Rumdin Kurdi Matin Sakiti Rakyat Miskin



Oleh : Imam Maulana
(Sekretaris Umum KAMMI Daerah Serang)

                JAS MERAH. Jangan sekali-sekali melupakan sejarah. Mari kita sedikit belajar dari kisah-kisah para bapak pembesar negeri ini tempo dulu. M. Natsir, seorang menteri penerangan tahun 1946 lebih memilih hidup sederhana dan tidak suka menumpuk harta dari negara. Ia juga sempat menjadi perdana menteri Indonesia tahun 1950-1951. Mobil tuanya pun ia beli hasil dari menabung bertahun-tahun. Saat menjadi menteri dalam beberapa tahun ia bersama keluarganya juga menumpang di paviliun sahabatnya, Parwoto Mangkusaswito, di Tanah Abang.
            Tokoh yang tidak asing berikutnya ialah Haji Agus Salim. Kesederhanaanya malah mendekati miskin. Ia dan keluarganya pernah tinggal di Gang Lontar Satu di Jakarta. Ia tidak tertarik dengan rumah yang mewah. Dan sering berpindah-pindah rumah kontrakan selama di Yogyakarta, Surabaya dan Jakarta. Dalam Het dageboek van Schermerhoon (Buku harian dari Schermerhoon), Schermerhoon menggambarkan H. Agus Salim: “Orang tua yang sangat pandai ini adalah seorang yang jenius. Ia mampu bicara dan menulis secara sempurna sedikitnya dalam 9 bahasa. Kelemahannya hanya satu : ia hidup melarat.” Schermerhoon adalah seorang diplomat dari Belanda yang sering berdebat dengan H. Agus Salim.
            Masih banyak lagi sebetulnya sosok-sosok pejabat sederhana yang bisa menjadi cermin bagi pejabat-pejabat Indonesia saat ini. Pejabat itu tidak harus selamanya berkehidupan glamor. Banyak harta, rumah mewah, mobil mahal dan sebagainya. Tapi minimal berkecukupan.

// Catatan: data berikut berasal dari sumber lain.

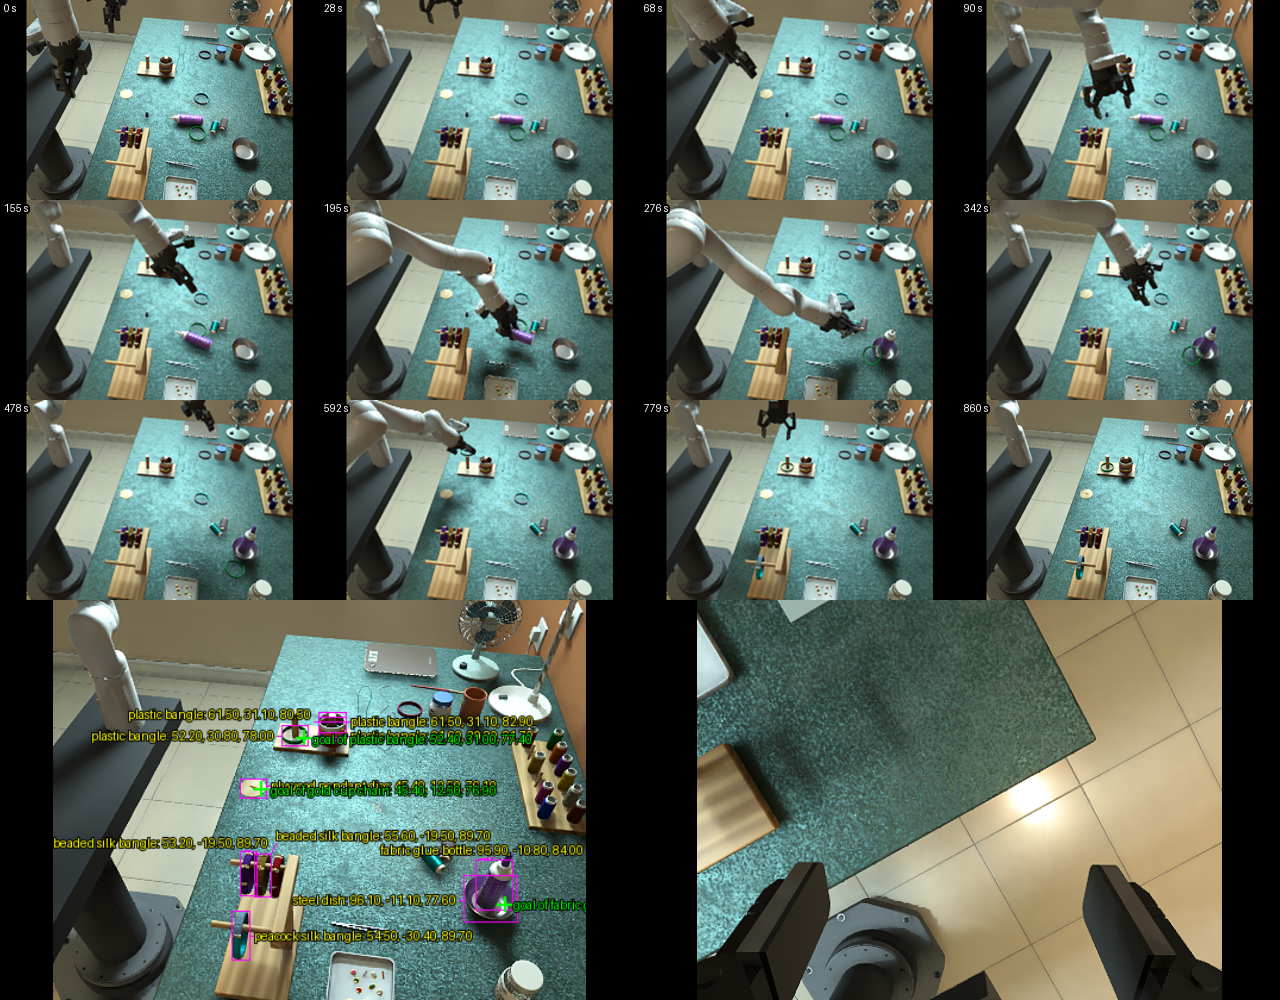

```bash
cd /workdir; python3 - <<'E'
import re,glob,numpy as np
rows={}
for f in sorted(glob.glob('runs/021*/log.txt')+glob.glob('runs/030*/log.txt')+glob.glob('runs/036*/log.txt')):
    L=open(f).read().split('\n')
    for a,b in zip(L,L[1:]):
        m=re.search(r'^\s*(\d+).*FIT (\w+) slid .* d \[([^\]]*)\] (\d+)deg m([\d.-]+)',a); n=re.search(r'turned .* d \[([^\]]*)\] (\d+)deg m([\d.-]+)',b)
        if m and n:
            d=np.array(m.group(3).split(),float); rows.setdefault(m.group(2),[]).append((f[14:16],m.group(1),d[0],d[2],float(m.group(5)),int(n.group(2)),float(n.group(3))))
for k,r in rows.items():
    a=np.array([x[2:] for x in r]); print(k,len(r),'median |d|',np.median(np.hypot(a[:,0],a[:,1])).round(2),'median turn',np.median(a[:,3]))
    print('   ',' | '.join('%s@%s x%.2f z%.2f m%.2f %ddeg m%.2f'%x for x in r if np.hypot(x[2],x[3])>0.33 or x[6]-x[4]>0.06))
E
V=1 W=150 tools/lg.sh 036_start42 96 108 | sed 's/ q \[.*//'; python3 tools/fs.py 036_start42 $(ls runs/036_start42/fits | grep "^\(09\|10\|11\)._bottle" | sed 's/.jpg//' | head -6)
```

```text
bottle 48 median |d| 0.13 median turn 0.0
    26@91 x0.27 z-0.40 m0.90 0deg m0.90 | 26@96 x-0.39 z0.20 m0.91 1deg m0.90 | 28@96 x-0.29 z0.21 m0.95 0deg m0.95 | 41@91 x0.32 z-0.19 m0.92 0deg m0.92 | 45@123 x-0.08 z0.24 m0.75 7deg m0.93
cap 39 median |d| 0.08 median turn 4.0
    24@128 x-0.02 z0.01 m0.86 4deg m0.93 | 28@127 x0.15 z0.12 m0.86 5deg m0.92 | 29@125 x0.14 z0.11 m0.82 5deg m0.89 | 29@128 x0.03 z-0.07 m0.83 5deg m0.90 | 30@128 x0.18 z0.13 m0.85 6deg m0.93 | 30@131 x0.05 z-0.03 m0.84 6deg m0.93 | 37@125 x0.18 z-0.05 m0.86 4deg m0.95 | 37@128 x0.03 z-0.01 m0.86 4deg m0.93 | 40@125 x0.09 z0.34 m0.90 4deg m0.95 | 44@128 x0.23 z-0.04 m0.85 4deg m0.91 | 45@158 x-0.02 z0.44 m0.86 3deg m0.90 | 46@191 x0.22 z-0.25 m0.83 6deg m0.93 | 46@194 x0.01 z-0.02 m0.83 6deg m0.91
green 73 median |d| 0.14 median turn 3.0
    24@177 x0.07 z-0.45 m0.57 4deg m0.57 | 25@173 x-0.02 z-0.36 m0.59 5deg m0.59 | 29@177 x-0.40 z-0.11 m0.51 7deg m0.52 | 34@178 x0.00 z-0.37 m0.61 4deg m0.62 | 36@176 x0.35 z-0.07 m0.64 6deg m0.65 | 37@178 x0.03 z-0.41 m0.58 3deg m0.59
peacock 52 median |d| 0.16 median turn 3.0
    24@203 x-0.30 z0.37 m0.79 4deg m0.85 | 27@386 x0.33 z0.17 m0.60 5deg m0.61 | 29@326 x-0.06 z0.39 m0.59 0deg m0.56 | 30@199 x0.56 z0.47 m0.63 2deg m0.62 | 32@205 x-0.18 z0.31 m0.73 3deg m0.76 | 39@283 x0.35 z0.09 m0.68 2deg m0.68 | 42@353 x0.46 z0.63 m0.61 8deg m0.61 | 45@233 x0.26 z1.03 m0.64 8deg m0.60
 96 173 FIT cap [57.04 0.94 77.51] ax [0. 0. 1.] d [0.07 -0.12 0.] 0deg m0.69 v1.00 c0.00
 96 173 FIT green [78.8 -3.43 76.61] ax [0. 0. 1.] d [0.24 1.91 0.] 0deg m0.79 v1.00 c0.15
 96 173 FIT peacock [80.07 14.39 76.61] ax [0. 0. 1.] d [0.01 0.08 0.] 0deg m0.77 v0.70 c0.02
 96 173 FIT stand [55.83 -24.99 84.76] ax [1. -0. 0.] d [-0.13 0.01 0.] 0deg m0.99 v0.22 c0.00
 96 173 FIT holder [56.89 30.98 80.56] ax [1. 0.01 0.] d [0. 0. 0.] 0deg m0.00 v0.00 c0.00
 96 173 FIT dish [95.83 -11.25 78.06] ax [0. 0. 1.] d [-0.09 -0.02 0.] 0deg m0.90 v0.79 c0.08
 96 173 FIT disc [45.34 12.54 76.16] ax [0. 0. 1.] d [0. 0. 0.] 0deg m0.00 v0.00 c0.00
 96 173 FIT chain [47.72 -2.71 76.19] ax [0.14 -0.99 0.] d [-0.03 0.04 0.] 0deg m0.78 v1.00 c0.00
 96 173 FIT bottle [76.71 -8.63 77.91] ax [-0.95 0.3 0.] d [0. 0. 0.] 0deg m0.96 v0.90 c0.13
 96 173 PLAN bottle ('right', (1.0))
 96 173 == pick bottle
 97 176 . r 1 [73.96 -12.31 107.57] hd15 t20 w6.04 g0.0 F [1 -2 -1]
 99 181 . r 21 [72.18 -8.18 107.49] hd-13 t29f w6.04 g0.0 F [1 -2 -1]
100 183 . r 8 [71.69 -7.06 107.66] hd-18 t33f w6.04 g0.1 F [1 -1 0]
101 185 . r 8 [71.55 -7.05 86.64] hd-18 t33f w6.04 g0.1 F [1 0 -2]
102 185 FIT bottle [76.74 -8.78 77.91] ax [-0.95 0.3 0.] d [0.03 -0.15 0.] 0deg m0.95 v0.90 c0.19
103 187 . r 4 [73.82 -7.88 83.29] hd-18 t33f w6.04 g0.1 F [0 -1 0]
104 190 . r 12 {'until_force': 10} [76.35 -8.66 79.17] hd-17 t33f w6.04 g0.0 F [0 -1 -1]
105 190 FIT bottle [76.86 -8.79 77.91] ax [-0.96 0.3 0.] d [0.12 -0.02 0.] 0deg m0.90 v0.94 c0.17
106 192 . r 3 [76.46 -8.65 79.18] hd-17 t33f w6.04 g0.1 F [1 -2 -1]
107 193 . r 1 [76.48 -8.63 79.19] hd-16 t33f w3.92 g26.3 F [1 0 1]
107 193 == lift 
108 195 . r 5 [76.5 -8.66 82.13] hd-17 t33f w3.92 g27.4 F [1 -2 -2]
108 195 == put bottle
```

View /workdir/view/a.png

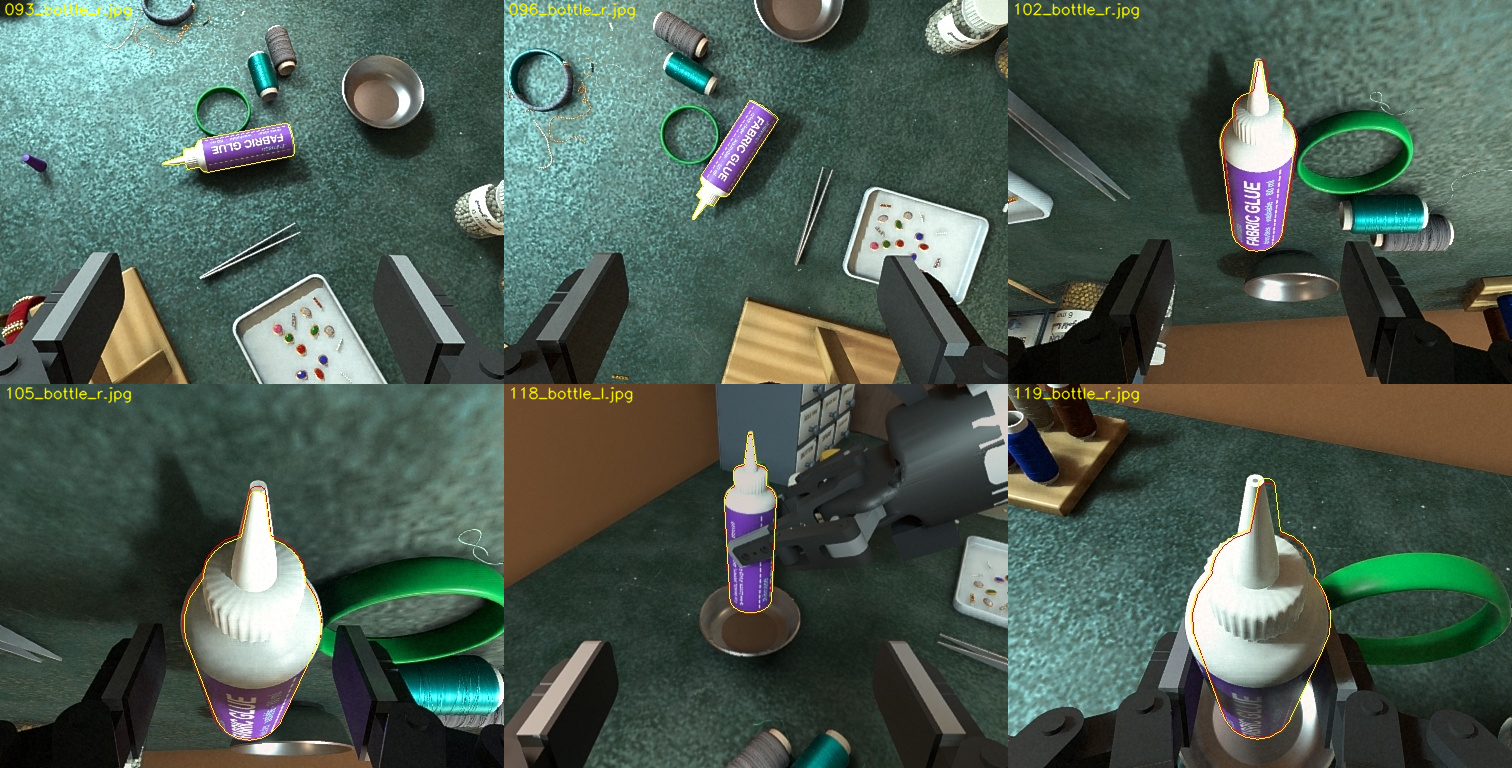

Karena jika ditelisik lebih dalam sebetulnya untuk apa seorang itu dijadikan pejabat apabila ia tidak mampu mengedepankan kepentingan rakyat? Realitanya justru terbalik. Seolah-olah pejabat itu adalah raja dan rakyat hanyalah pembantu hamba sahaya. Sehingga, rakyat dibiarkan tak berdaya. Hal ini terjadi di Provinsi Banten. Provinsi yang sekitar 15 tahun terpisah dari Jawa Barat ini lagi-lagi masih belum dikatakan ada kemajuan. Terlihat dari pembangunan infrastruktur yang masih amburadul, belum lagi permasalahan kesehatan, gizi buruk yang menimpa balita sedikitnya berada di angka 8.737 balita atau sekitar 1,04 persen dari 837.857 balita. Lalu, pada bulan September 2014, jumlah penduduk miskin (penduduk dengan pengeluaran perkapita per bulan di bawah Garis Kemiskinan) di Banten mencapai 649,19 ribu orang (5,51 persen), meningkat 26,35 ribu orang (4,23 persen) dibandingkan dengan penduduk miskin pada maret 2013 yang hanya sebesar 622,84 ribu orang (5,35 persen).
Gizi buruk dan kemiskinan masih menghantui rakyat Banten. Dalam kisaran 5 hari ini pun Banten kembali di dera bencana. Curah hujan yang tinggi menyebabkan banjir dibeberapa titik yang ada di Provinsi Banten. Terutama di wilayah Tangerang, Kab.Serang, Lebak dan Pandeglang. Di tengah kondisi Banten yang tengah berduka, pemerintah provinsi Banten merencanakan anggaran yang fantastis guna sewa rumah dinas sekretaris daerah provinsi Banten, Kurdi Matin senilai Rp.250 juta. Itu belum ditambahkan dengan kebutuhan interior senilai Rp.405 juta. Total semuanya sebesar Rp.655 juta. Anggaran fantastis ini tidak selayaknya dilakukan oleh pemprov dengan kondisi Banten yang sedang berduka. Jika rencana itu tetap dilanjutkan maka hanya akan menyakiti rakyat Banten dan dianggap tidak memiliki pri kemanusiaan. Ini membuktikan bahwa memang pejabat-pejabat saat ini masih berkutat dalam menangani hal-hal yang dibutuhkan untuk pribadinya. Jika membahas kebutuhan pejabat, pemerintah begitu serius. Namun, berbeda apabila membahas kebutuhan rakyat. Padahal kedaulatan tertinggi ada pada rakyat. Itulah yang kemudian kita sebut dengan demokrasi. Demokrasi berada pada ranah vital dalam pembagian kekuasaan sebuah negara. Dengan kekuasaan negara yang diperoleh dari rakyat. Maka haruslah dipergunakan untuk kesejahteraan dan kemakmuran rakyat. Dalam UUD 1945 telah dijelaskan bahwa kewajiban negara terhadap warganya pada dasarnya memberikan kesejahteraan hidup dan keamanan lahir dan batin sesuai sistem demokrasi.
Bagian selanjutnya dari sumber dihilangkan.